暮耀嚴肅的說道:“可我們卻不曾將他們當作家僕,他們是百戰沙場的兵士,他們流的血受的傷都是爲了帝國千千萬萬百姓,他們應當受到所有人的敬重,這也是父親時常教導我們的。”
聽完之後,秦涯對這位即將見面的赤炎軍統帥不由升起幾分敬佩。很快,他便來到書房,親眼見到了帝國之中具有傳奇色彩的人物。
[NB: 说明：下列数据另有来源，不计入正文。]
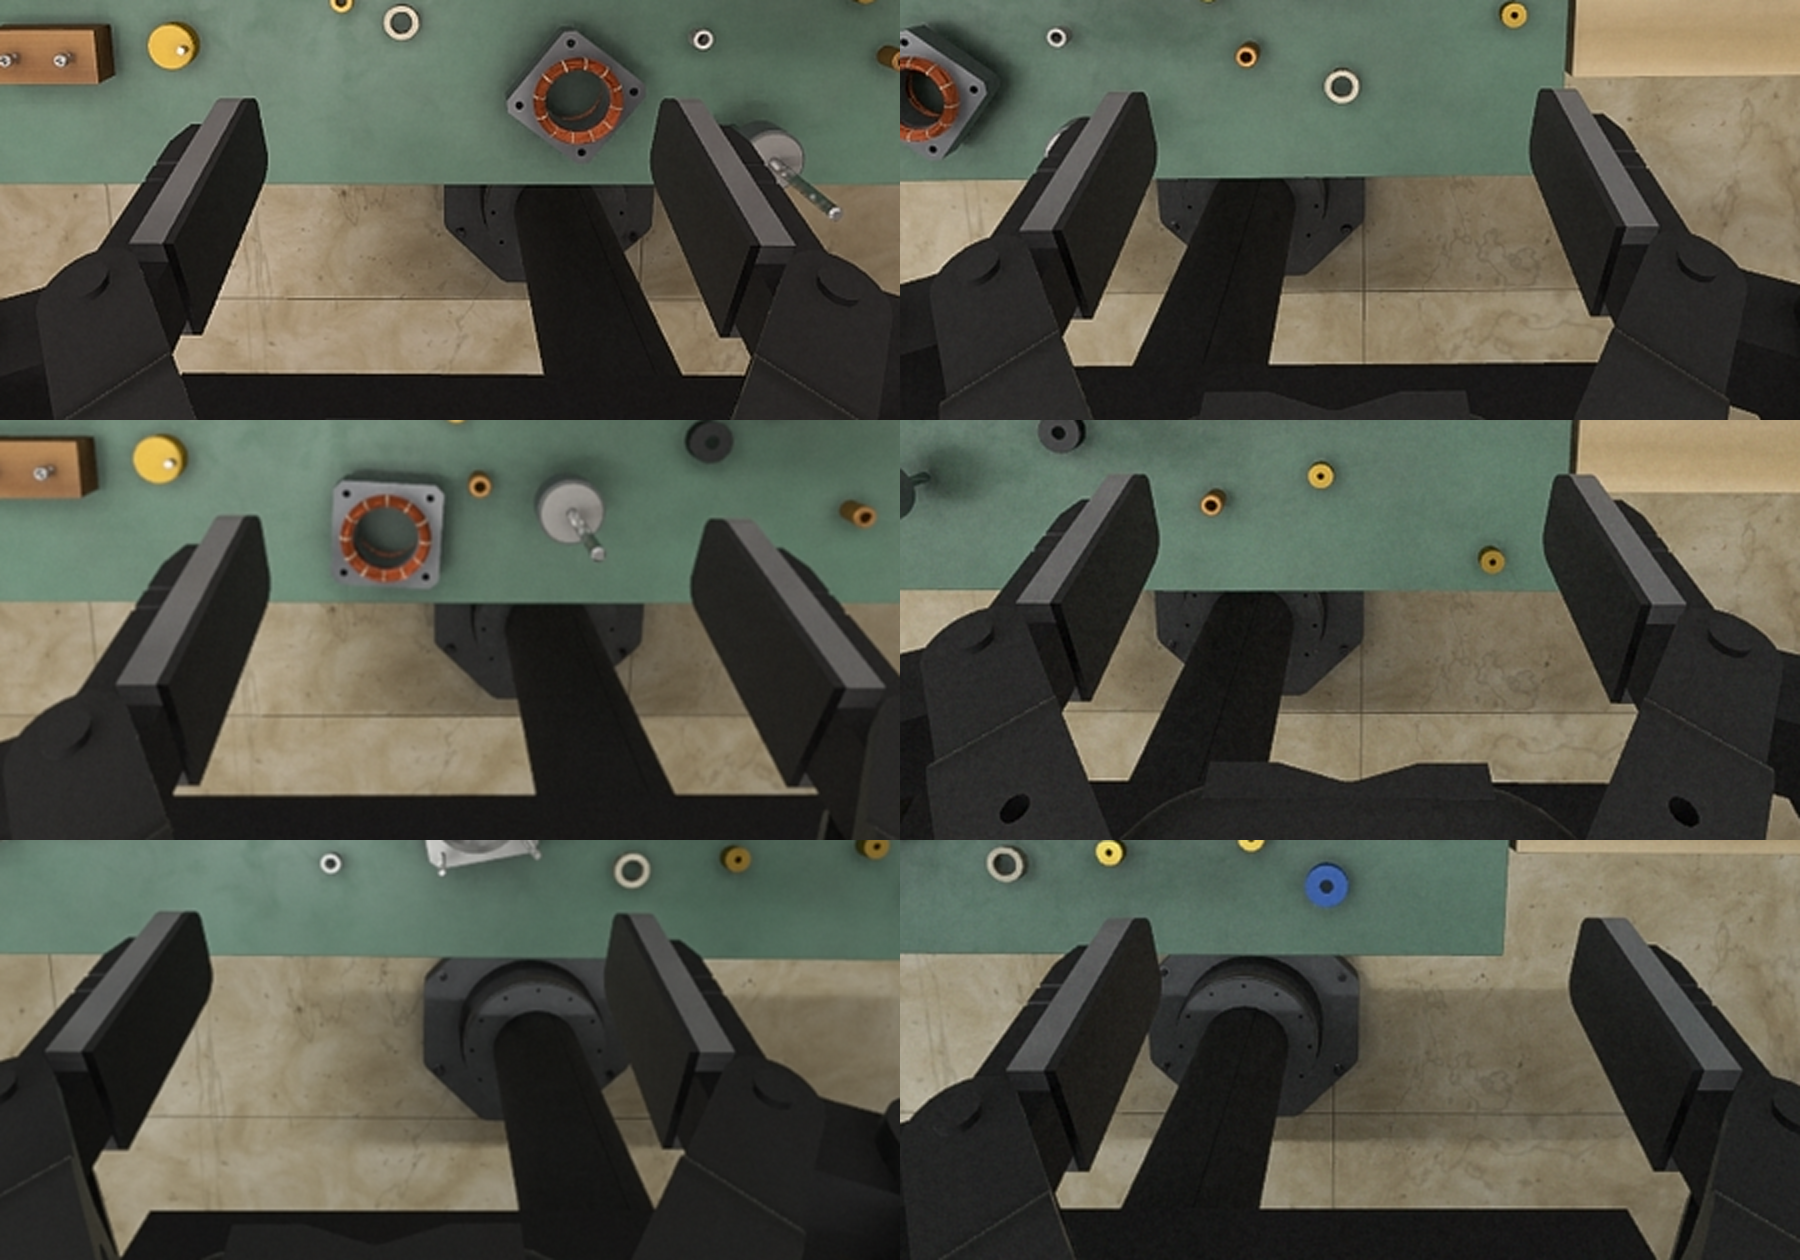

一身白色長袍,儒雅中又透出幾分掩蓋不住的威嚴。見秦涯等人來到,暮雲烈擡起雙眸,第一眼便望向了秦涯,“秦教師,久仰了。”
“見過暮帥。”
秦涯淡淡一笑,不卑不亢,神色如常,彷彿是在對待一位久見的老友一般,甚至,他的目光望向暮雲烈,其中還透着一股審視之色。
這一幕,讓暮雪,暮耀,風鈴三人看得有些傻眼了,那可是帝都最具權勢的人之一,而且還是一名超凡強者,秦涯態度居然如此隨便。
“哦,有意思。”
暮雲烈眼中閃過一絲驚異之色,曾經也有不少人在自己面前裝腔作勢,努力裝出一副淡定從容,無所謂的模樣,可那種把戲又如何能滿得過他呢,再高明的演員,也會在他面前原形畢露。
眼前的這個少年,暮雲烈看得出,他絕對不是在演戲,不論是語氣,神色,動作等各方面都毫無做作之感,而是完全把自己放在與他平等的位置上對待,這讓他對眼前這個初次見面的少年多出了幾分驚訝,幾分讚歎,也有幾分惱怒。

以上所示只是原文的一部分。